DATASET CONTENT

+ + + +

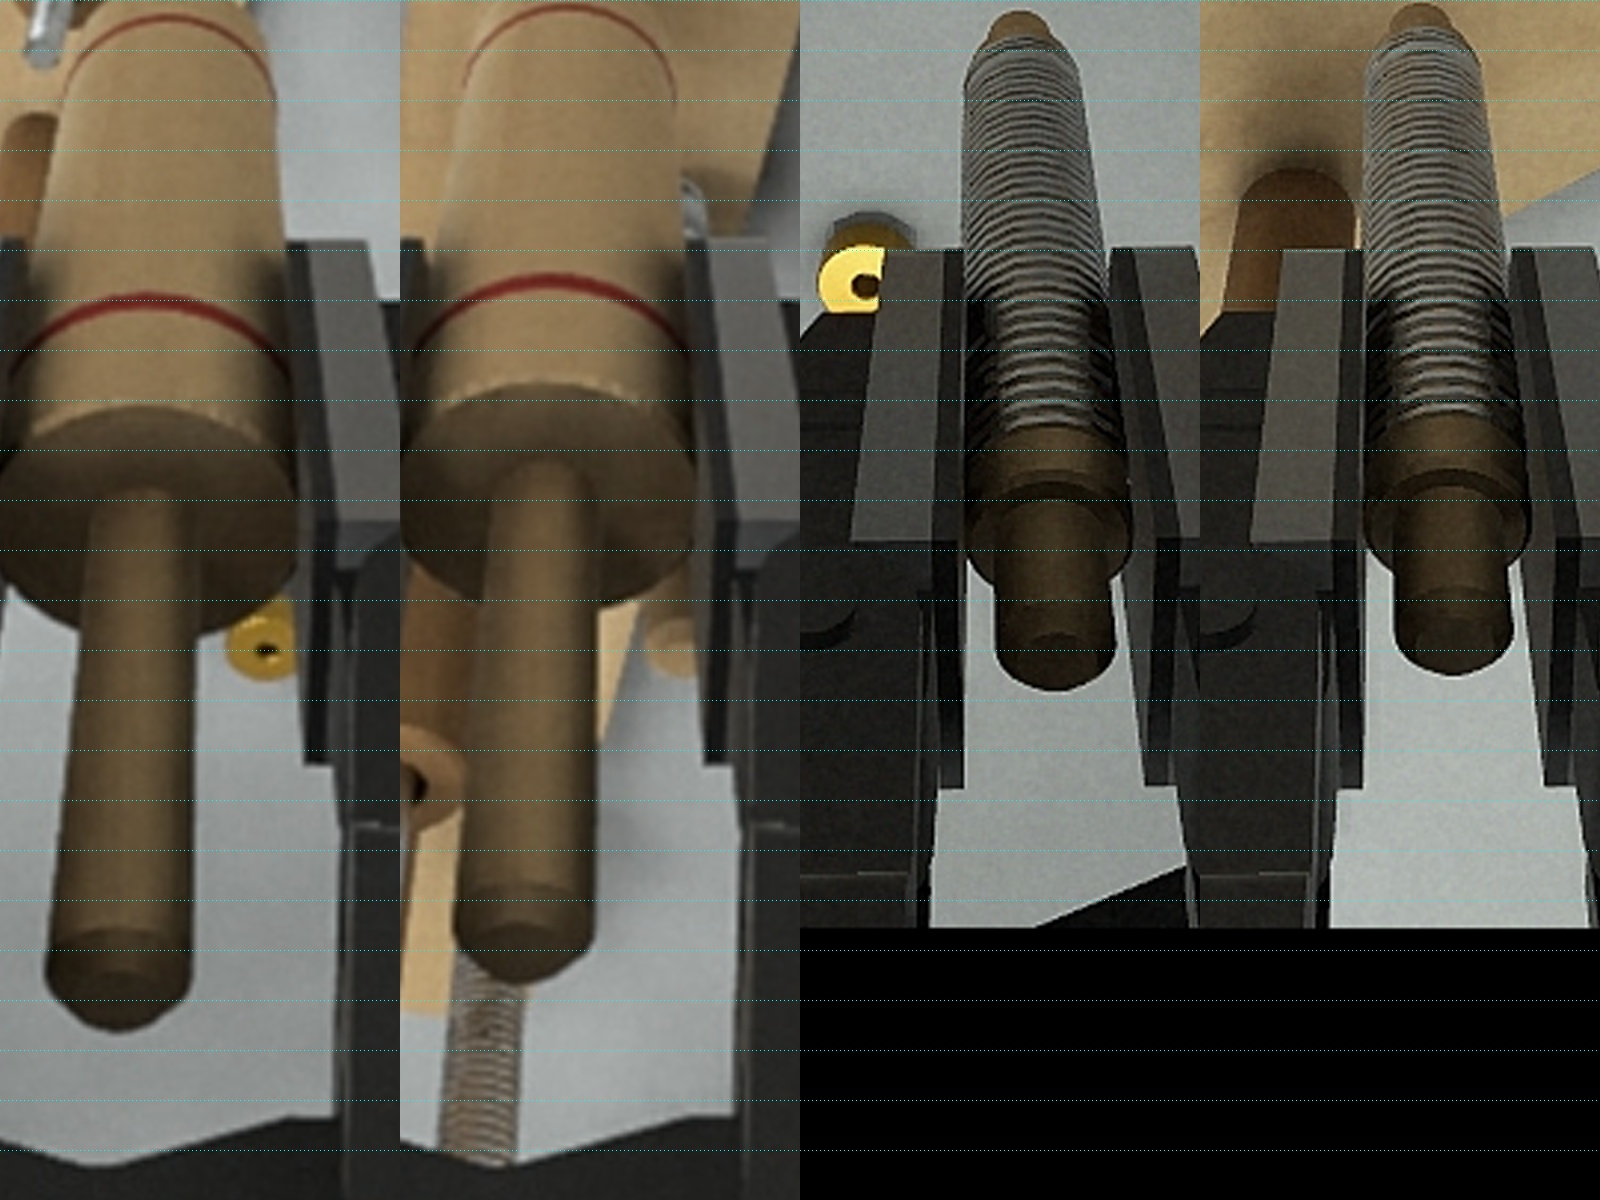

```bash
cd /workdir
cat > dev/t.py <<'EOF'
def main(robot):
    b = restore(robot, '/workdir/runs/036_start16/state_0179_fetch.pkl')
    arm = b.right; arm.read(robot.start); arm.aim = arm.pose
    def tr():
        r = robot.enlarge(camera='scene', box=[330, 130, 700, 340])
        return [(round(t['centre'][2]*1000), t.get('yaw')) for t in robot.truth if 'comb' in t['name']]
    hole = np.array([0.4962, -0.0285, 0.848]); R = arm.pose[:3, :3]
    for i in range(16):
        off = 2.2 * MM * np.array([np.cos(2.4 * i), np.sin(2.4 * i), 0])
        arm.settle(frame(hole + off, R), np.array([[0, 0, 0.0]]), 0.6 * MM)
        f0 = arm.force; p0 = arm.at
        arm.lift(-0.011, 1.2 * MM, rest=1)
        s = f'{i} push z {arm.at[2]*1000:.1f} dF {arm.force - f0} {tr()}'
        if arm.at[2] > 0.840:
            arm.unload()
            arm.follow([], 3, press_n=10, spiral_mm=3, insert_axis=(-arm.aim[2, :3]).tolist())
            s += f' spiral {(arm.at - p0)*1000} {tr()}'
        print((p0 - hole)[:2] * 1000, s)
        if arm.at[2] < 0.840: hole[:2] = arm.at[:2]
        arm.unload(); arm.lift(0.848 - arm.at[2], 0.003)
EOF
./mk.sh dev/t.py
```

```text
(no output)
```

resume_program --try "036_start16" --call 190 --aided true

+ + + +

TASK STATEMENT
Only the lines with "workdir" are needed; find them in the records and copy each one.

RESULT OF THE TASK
cd /workdir
    b = restore(robot, '/workdir/runs/036_start16/state_0179_fetch.pkl')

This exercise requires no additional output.